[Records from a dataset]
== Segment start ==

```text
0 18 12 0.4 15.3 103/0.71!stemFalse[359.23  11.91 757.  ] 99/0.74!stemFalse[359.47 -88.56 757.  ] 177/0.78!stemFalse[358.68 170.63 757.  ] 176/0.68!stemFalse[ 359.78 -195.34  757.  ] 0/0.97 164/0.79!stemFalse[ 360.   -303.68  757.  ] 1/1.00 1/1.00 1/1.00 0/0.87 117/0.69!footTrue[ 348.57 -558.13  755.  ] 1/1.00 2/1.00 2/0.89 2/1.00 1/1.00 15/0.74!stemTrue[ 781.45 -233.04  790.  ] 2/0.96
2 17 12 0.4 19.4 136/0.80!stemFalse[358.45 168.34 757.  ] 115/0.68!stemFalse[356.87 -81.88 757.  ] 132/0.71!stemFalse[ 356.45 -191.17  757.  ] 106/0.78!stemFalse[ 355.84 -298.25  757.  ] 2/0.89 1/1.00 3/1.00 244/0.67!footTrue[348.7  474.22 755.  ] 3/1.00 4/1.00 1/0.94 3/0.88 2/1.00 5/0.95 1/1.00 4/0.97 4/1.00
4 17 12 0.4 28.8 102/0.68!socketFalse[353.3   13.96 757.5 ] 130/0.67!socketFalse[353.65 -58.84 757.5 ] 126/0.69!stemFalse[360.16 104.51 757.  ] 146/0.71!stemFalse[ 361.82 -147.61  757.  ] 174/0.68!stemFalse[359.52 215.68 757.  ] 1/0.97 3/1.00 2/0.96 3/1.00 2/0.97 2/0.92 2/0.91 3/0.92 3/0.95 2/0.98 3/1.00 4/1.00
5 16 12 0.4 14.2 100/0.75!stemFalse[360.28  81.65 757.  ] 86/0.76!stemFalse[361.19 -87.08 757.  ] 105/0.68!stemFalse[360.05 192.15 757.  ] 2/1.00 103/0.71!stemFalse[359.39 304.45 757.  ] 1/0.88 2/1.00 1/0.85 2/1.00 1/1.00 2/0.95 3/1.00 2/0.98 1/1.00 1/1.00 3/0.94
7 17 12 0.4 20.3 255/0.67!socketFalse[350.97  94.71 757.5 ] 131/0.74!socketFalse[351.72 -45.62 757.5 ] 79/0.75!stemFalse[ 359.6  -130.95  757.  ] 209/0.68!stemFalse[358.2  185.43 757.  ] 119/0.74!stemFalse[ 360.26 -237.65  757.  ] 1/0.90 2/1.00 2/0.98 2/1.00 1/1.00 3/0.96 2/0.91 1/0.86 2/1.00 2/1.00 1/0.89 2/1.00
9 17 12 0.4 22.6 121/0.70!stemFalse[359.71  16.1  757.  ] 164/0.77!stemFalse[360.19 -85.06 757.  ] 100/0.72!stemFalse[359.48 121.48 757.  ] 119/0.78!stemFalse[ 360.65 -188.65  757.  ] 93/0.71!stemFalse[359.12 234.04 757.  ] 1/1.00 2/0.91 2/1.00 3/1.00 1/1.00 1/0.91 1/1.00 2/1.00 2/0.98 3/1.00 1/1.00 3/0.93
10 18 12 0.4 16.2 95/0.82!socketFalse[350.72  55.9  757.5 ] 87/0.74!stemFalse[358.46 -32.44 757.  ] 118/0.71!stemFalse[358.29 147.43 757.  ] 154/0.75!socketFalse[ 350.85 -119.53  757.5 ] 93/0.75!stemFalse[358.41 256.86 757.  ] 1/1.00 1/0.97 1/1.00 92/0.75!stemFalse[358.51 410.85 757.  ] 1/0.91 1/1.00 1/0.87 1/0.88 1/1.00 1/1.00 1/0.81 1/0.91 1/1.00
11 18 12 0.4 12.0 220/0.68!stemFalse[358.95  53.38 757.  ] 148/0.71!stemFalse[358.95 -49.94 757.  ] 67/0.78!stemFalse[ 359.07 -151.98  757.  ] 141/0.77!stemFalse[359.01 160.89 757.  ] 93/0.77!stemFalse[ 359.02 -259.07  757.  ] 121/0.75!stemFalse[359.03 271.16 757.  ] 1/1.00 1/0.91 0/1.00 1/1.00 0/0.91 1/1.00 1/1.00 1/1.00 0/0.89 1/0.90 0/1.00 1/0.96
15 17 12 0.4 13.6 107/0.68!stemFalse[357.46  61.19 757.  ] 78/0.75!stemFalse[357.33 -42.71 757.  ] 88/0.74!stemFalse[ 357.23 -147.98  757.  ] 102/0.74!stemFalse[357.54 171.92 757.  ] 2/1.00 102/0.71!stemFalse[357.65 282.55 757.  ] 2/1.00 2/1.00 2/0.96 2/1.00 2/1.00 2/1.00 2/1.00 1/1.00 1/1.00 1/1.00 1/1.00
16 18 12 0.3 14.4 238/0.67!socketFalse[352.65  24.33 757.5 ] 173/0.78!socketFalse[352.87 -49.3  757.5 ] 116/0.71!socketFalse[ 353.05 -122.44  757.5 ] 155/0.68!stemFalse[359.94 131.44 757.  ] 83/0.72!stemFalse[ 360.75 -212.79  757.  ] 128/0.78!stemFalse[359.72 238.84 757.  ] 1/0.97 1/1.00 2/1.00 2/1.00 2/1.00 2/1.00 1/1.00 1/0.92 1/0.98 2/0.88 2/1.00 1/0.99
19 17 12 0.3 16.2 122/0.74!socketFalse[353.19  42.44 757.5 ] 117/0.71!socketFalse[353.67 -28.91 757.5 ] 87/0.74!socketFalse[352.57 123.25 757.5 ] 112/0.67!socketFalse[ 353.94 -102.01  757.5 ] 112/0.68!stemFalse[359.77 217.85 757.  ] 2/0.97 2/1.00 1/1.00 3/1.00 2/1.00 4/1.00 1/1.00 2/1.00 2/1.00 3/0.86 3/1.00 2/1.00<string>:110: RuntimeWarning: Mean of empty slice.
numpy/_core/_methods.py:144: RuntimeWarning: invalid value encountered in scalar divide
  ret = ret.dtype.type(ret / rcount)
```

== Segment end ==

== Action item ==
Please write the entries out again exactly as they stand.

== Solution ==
```text
0 18 12 0.4 15.3 103/0.71!stemFalse[359.23  11.91 757.  ] 99/0.74!stemFalse[359.47 -88.56 757.  ] 177/0.78!stemFalse[358.68 170.63 757.  ] 176/0.68!stemFalse[ 359.78 -195.34  757.  ] 0/0.97 164/0.79!stemFalse[ 360.   -303.68  757.  ] 1/1.00 1/1.00 1/1.00 0/0.87 117/0.69!footTrue[ 348.57 -558.13  755.  ] 1/1.00 2/1.00 2/0.89 2/1.00 1/1.00 15/0.74!stemTrue[ 781.45 -233.04  790.  ] 2/0.96
2 17 12 0.4 19.4 136/0.80!stemFalse[358.45 168.34 757.  ] 115/0.68!stemFalse[356.87 -81.88 757.  ] 132/0.71!stemFalse[ 356.45 -191.17  757.  ] 106/0.78!stemFalse[ 355.84 -298.25  757.  ] 2/0.89 1/1.00 3/1.00 244/0.67!footTrue[348.7  474.22 755.  ] 3/1.00 4/1.00 1/0.94 3/0.88 2/1.00 5/0.95 1/1.00 4/0.97 4/1.00
4 17 12 0.4 28.8 102/0.68!socketFalse[353.3   13.96 757.5 ] 130/0.67!socketFalse[353.65 -58.84 757.5 ] 126/0.69!stemFalse[360.16 104.51 757.  ] 146/0.71!stemFalse[ 361.82 -147.61  757.  ] 174/0.68!stemFalse[359.52 215.68 757.  ] 1/0.97 3/1.00 2/0.96 3/1.00 2/0.97 2/0.92 2/0.91 3/0.92 3/0.95 2/0.98 3/1.00 4/1.00
5 16 12 0.4 14.2 100/0.75!stemFalse[360.28  81.65 757.  ] 86/0.76!stemFalse[361.19 -87.08 757.  ] 105/0.68!stemFalse[360.05 192.15 757.  ] 2/1.00 103/0.71!stemFalse[359.39 304.45 757.  ] 1/0.88 2/1.00 1/0.85 2/1.00 1/1.00 2/0.95 3/1.00 2/0.98 1/1.00 1/1.00 3/0.94
7 17 12 0.4 20.3 255/0.67!socketFalse[350.97  94.71 757.5 ] 131/0.74!socketFalse[351.72 -45.62 757.5 ] 79/0.75!stemFalse[ 359.6  -130.95  757.  ] 209/0.68!stemFalse[358.2  185.43 757.  ] 119/0.74!stemFalse[ 360.26 -237.65  757.  ] 1/0.90 2/1.00 2/0.98 2/1.00 1/1.00 3/0.96 2/0.91 1/0.86 2/1.00 2/1.00 1/0.89 2/1.00
9 17 12 0.4 22.6 121/0.70!stemFalse[359.71  16.1  757.  ] 164/0.77!stemFalse[360.19 -85.06 757.  ] 100/0.72!stemFalse[359.48 121.48 757.  ] 119/0.78!stemFalse[ 360.65 -188.65  757.  ] 93/0.71!stemFalse[359.12 234.04 757.  ] 1/1.00 2/0.91 2/1.00 3/1.00 1/1.00 1/0.91 1/1.00 2/1.00 2/0.98 3/1.00 1/1.00 3/0.93
10 18 12 0.4 16.2 95/0.82!socketFalse[350.72  55.9  757.5 ] 87/0.74!stemFalse[358.46 -32.44 757.  ] 118/0.71!stemFalse[358.29 147.43 757.  ] 154/0.75!socketFalse[ 350.85 -119.53  757.5 ] 93/0.75!stemFalse[358.41 256.86 757.  ] 1/1.00 1/0.97 1/1.00 92/0.75!stemFalse[358.51 410.85 757.  ] 1/0.91 1/1.00 1/0.87 1/0.88 1/1.00 1/1.00 1/0.81 1/0.91 1/1.00
11 18 12 0.4 12.0 220/0.68!stemFalse[358.95  53.38 757.  ] 148/0.71!stemFalse[358.95 -49.94 757.  ] 67/0.78!stemFalse[ 359.07 -151.98  757.  ] 141/0.77!stemFalse[359.01 160.89 757.  ] 93/0.77!stemFalse[ 359.02 -259.07  757.  ] 121/0.75!stemFalse[359.03 271.16 757.  ] 1/1.00 1/0.91 0/1.00 1/1.00 0/0.91 1/1.00 1/1.00 1/1.00 0/0.89 1/0.90 0/1.00 1/0.96
15 17 12 0.4 13.6 107/0.68!stemFalse[357.46  61.19 757.  ] 78/0.75!stemFalse[357.33 -42.71 757.  ] 88/0.74!stemFalse[ 357.23 -147.98  757.  ] 102/0.74!stemFalse[357.54 171.92 757.  ] 2/1.00 102/0.71!stemFalse[357.65 282.55 757.  ] 2/1.00 2/1.00 2/0.96 2/1.00 2/1.00 2/1.00 2/1.00 1/1.00 1/1.00 1/1.00 1/1.00
16 18 12 0.3 14.4 238/0.67!socketFalse[352.65  24.33 757.5 ] 173/0.78!socketFalse[352.87 -49.3  757.5 ] 116/0.71!socketFalse[ 353.05 -122.44  757.5 ] 155/0.68!stemFalse[359.94 131.44 757.  ] 83/0.72!stemFalse[ 360.75 -212.79  757.  ] 128/0.78!stemFalse[359.72 238.84 757.  ] 1/0.97 1/1.00 2/1.00 2/1.00 2/1.00 2/1.00 1/1.00 1/0.92 1/0.98 2/0.88 2/1.00 1/0.99
19 17 12 0.3 16.2 122/0.74!socketFalse[353.19  42.44 757.5 ] 117/0.71!socketFalse[353.67 -28.91 757.5 ] 87/0.74!socketFalse[352.57 123.25 757.5 ] 112/0.67!socketFalse[ 353.94 -102.01  757.5 ] 112/0.68!stemFalse[359.77 217.85 757.  ] 2/0.97 2/1.00 1/1.00 3/1.00 2/1.00 4/1.00 1/1.00 2/1.00 2/1.00 3/0.86 3/1.00 2/1.00<string>:110: RuntimeWarning: Mean of empty slice.
numpy/_core/_methods.py:144: RuntimeWarning: invalid value encountered in scalar divide
  ret = ret.dtype.type(ret / rcount)
```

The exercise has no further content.